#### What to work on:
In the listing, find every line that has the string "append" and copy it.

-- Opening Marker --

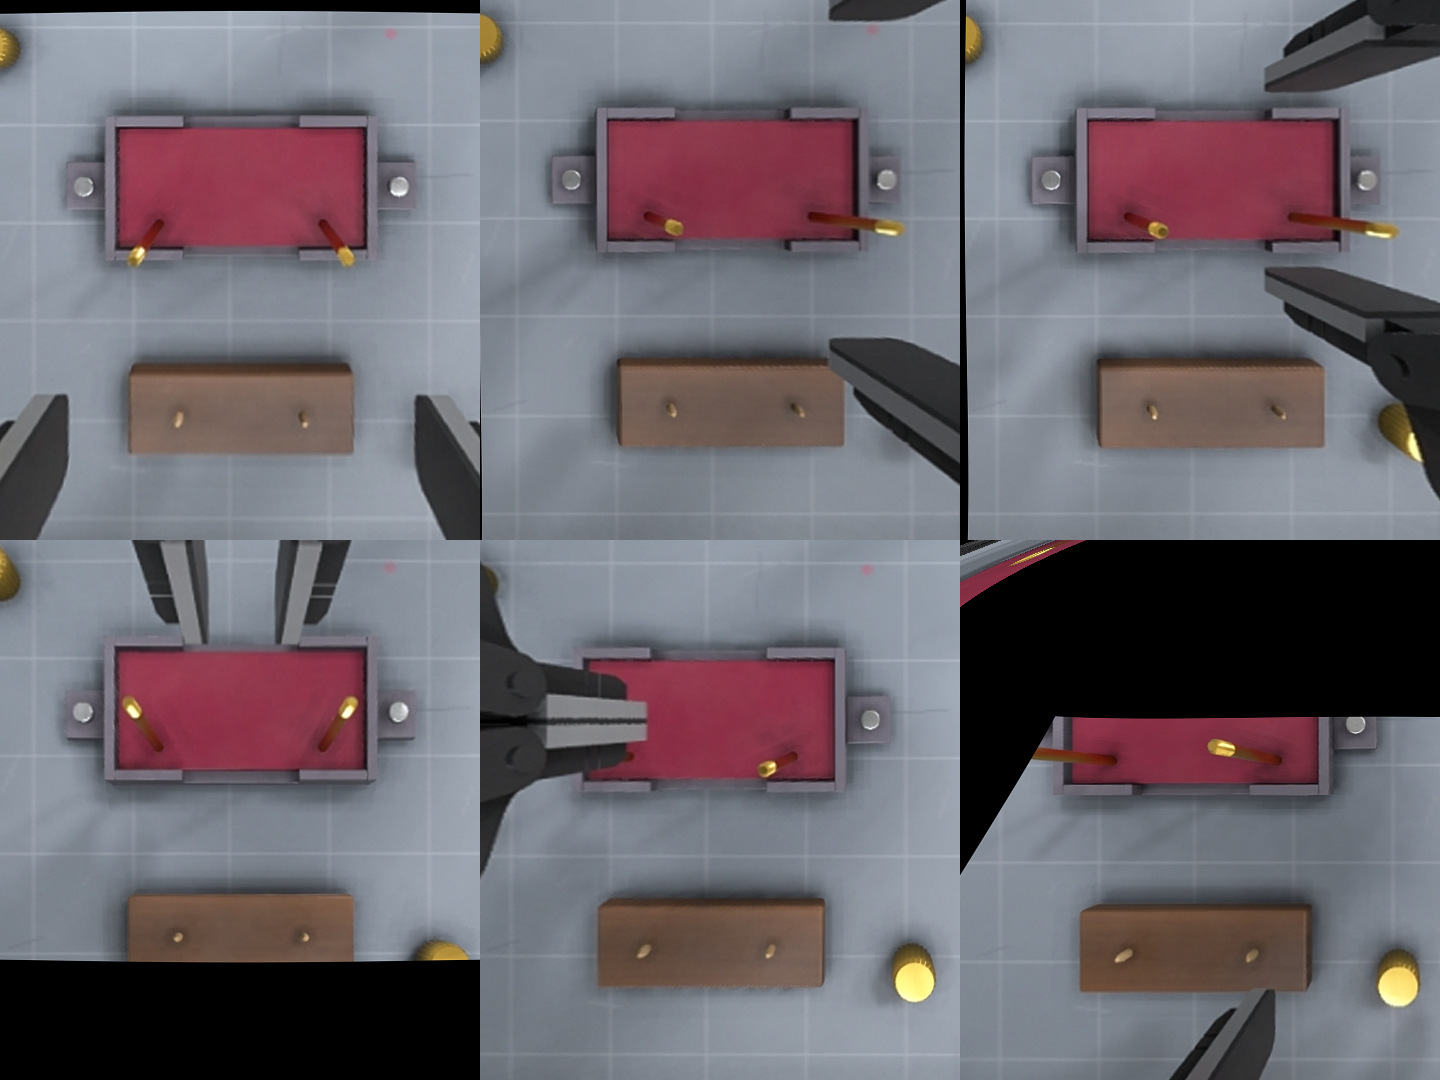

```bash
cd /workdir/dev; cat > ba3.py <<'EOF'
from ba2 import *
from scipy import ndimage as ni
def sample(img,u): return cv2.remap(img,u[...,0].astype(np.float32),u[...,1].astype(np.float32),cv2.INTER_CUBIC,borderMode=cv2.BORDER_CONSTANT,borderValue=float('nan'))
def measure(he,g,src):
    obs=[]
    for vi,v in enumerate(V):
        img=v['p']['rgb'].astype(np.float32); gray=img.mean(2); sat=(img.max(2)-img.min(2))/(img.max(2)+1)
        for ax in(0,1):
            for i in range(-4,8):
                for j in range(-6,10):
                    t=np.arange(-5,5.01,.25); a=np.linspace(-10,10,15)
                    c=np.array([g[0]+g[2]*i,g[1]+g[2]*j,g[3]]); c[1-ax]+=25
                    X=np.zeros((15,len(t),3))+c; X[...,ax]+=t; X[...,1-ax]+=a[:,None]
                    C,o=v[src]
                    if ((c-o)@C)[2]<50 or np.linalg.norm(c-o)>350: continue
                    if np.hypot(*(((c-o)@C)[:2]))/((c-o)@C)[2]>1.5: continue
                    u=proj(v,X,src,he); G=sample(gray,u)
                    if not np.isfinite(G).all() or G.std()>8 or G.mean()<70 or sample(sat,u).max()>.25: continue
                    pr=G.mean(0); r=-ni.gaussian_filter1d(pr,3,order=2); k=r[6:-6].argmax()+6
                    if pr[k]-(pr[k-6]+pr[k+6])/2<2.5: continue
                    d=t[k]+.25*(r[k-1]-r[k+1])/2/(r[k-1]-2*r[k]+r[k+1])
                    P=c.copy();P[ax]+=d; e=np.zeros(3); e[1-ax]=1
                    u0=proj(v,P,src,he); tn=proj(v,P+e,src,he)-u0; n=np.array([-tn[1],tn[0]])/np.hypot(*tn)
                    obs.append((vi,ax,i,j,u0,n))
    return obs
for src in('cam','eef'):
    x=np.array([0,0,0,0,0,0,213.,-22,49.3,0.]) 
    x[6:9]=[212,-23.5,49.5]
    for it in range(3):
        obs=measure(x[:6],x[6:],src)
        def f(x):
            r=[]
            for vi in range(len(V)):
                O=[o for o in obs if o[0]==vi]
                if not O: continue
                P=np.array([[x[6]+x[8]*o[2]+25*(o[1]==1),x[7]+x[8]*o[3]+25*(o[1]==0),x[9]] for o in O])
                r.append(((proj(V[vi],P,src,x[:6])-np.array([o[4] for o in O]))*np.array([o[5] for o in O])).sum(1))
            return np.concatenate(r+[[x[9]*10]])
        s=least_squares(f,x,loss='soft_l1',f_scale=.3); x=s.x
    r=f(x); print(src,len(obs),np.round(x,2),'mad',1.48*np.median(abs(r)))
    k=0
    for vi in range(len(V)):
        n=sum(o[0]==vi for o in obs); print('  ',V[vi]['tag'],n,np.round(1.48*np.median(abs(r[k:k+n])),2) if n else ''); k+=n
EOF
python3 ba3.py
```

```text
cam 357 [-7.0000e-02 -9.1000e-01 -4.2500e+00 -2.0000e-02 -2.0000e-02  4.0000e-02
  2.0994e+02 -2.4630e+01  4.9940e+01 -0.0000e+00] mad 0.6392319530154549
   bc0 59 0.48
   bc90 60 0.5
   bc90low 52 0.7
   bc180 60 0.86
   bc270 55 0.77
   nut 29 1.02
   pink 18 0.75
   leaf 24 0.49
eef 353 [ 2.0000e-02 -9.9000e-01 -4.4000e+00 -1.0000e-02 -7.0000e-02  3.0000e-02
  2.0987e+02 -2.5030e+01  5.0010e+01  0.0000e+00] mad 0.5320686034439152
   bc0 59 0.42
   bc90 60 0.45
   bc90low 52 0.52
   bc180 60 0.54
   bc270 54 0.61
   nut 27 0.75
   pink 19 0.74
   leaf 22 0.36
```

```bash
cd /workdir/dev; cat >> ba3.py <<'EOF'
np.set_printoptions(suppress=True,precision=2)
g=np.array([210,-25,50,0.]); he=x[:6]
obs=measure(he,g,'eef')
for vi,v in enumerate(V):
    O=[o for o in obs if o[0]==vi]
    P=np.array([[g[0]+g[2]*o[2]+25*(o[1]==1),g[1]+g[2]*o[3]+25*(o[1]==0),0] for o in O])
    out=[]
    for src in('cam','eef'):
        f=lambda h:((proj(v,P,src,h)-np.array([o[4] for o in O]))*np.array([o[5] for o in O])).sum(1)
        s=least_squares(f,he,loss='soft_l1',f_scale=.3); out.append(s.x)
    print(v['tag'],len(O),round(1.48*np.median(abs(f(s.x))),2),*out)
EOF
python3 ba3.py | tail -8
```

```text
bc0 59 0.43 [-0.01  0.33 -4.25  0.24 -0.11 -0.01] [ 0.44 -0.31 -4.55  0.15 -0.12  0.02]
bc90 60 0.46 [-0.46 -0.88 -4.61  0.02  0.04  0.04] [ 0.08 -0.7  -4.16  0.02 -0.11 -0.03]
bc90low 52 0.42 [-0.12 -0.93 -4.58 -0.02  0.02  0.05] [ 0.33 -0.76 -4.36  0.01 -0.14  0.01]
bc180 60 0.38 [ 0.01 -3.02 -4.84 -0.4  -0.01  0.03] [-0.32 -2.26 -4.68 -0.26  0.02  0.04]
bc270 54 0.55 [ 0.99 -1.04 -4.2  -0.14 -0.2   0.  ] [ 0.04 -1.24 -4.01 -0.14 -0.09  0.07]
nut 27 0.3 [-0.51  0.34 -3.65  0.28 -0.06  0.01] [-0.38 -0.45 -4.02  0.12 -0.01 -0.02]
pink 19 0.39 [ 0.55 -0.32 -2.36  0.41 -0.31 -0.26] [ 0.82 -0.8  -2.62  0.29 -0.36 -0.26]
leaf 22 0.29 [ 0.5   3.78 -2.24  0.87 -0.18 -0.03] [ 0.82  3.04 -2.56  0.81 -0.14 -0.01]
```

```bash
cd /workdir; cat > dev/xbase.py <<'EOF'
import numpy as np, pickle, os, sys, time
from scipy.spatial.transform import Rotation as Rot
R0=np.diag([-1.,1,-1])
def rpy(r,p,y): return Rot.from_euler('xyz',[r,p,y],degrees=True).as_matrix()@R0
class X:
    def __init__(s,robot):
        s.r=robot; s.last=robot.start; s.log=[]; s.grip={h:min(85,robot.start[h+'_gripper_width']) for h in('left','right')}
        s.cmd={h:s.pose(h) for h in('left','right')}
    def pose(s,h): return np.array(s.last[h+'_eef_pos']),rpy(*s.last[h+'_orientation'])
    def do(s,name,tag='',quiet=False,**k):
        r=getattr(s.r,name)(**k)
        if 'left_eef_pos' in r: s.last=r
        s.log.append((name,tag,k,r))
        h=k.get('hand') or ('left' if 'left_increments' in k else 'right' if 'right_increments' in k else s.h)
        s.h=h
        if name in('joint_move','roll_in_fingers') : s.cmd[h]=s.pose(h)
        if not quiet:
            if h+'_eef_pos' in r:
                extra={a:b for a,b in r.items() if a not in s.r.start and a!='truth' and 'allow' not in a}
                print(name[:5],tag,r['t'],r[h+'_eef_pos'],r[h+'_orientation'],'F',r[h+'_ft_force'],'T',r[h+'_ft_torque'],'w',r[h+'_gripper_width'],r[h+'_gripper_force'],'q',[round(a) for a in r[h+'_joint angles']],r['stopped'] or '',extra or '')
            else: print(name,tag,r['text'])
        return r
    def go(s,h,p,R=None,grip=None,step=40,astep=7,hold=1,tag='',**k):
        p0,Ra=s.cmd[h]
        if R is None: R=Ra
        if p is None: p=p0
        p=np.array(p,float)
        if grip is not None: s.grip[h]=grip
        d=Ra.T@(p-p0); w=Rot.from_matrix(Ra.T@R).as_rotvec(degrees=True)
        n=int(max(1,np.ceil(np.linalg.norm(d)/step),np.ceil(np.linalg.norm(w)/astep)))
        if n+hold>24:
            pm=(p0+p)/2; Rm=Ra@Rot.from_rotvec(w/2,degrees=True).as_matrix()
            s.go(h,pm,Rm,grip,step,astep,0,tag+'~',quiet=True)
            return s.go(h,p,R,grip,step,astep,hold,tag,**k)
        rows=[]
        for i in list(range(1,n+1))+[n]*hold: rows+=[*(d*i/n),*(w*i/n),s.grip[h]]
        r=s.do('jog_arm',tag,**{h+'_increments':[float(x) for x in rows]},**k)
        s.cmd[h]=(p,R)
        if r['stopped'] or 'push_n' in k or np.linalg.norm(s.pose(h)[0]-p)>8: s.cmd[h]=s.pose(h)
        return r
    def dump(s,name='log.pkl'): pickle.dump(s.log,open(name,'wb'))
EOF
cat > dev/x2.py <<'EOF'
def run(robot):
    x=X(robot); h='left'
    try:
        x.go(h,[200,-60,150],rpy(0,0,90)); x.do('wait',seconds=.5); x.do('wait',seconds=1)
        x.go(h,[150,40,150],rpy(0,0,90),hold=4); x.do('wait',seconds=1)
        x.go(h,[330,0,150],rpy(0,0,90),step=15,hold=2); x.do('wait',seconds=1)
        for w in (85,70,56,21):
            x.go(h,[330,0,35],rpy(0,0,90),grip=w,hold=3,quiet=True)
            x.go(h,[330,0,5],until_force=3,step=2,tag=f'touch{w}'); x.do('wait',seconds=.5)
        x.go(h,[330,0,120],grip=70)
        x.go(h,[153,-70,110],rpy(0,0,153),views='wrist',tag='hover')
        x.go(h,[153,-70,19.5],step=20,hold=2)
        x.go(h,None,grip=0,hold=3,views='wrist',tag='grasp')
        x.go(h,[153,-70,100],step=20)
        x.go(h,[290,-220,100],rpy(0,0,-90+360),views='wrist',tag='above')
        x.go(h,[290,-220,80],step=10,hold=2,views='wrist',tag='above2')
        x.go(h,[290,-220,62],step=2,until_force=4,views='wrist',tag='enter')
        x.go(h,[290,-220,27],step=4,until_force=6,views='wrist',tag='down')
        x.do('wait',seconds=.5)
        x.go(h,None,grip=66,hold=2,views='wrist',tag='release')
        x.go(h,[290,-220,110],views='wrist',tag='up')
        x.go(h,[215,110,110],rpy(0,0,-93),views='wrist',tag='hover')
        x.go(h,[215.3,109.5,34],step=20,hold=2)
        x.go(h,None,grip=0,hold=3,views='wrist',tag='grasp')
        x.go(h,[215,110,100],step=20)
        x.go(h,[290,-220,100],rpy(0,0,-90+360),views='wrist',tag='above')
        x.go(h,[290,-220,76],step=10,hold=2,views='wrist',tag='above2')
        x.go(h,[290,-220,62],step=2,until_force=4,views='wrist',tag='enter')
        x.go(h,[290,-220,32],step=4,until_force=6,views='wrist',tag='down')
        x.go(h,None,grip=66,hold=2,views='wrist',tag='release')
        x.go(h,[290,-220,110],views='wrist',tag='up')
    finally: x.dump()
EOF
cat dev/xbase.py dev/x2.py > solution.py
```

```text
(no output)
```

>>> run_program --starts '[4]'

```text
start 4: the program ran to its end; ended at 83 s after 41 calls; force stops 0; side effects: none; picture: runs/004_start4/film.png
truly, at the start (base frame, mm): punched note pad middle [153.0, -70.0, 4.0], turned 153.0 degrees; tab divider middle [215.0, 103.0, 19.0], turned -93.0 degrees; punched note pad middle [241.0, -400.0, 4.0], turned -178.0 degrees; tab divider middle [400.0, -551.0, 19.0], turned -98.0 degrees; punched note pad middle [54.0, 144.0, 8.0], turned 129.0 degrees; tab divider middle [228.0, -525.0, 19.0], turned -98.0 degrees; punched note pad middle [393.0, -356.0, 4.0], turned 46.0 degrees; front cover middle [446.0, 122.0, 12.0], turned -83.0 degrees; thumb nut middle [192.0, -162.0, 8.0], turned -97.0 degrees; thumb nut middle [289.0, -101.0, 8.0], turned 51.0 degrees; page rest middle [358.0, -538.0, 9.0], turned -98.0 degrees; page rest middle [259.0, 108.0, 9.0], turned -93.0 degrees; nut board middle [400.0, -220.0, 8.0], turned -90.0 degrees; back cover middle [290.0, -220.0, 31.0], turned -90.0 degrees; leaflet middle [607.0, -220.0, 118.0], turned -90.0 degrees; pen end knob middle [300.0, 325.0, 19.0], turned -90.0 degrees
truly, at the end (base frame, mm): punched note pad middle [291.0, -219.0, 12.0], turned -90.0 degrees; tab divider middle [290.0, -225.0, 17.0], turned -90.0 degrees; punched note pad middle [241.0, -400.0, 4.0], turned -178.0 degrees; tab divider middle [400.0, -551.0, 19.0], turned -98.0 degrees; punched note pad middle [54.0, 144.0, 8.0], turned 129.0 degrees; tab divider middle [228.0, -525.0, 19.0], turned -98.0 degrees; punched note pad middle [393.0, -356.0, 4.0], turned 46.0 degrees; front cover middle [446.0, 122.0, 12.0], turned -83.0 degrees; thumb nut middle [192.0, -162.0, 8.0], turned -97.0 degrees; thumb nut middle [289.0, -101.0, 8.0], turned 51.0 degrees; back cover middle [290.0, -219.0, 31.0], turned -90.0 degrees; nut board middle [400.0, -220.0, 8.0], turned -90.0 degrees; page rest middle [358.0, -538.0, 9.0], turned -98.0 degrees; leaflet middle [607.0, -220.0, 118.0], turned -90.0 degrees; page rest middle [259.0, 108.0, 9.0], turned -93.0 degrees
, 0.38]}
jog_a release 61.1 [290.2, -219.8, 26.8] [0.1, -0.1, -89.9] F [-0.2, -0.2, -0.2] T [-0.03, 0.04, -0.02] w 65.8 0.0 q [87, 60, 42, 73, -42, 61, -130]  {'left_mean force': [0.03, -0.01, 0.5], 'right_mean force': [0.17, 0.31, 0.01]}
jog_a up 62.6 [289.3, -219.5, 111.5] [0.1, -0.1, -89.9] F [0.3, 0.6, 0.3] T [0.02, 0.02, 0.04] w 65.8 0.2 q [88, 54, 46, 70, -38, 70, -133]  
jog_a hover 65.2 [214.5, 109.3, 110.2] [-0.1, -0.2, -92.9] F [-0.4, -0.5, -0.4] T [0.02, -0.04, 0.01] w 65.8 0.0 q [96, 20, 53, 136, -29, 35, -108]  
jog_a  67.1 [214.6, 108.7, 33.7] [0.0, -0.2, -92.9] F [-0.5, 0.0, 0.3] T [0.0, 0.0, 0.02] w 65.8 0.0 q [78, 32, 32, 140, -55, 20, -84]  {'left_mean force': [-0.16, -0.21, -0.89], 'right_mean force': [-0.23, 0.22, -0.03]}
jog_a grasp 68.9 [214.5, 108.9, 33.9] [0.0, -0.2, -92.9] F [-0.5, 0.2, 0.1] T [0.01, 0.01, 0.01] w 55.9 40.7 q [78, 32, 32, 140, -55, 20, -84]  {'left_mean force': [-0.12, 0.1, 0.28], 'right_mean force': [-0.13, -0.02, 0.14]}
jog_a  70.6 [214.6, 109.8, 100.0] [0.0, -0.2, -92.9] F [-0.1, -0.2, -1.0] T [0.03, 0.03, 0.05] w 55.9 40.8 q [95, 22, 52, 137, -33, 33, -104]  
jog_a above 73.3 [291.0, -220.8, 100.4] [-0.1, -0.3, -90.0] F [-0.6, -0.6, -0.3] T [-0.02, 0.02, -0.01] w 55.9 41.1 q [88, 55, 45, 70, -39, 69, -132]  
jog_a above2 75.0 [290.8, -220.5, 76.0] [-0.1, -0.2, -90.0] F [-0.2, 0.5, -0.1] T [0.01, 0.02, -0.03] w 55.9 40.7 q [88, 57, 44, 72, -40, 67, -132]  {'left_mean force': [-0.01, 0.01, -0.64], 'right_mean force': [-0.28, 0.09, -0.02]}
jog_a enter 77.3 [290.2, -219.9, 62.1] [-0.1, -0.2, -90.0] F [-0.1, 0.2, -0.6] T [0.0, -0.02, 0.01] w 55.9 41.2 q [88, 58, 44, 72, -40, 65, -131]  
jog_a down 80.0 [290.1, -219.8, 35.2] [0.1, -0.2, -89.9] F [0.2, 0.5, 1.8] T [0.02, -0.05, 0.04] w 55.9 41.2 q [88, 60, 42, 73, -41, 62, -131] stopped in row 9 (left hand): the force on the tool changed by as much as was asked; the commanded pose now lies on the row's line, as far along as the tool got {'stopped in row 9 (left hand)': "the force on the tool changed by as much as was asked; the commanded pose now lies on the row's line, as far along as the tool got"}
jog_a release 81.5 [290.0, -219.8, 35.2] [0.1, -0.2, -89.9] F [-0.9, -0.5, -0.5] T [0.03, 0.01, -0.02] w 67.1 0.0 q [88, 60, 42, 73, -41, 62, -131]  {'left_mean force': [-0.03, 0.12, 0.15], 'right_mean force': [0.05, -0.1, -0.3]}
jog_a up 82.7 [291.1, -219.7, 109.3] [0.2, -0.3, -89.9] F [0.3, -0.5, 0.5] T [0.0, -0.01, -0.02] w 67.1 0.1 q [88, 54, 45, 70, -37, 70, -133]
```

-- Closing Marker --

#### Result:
                    obs.append((vi,ax,i,j,u0,n))
                r.append(((proj(V[vi],P,src,x[:6])-np.array([o[4] for o in O]))*np.array([o[5] for o in O])).sum(1))
        s=least_squares(f,he,loss='soft_l1',f_scale=.3); out.append(s.x)
        s.log.append((name,tag,k,r))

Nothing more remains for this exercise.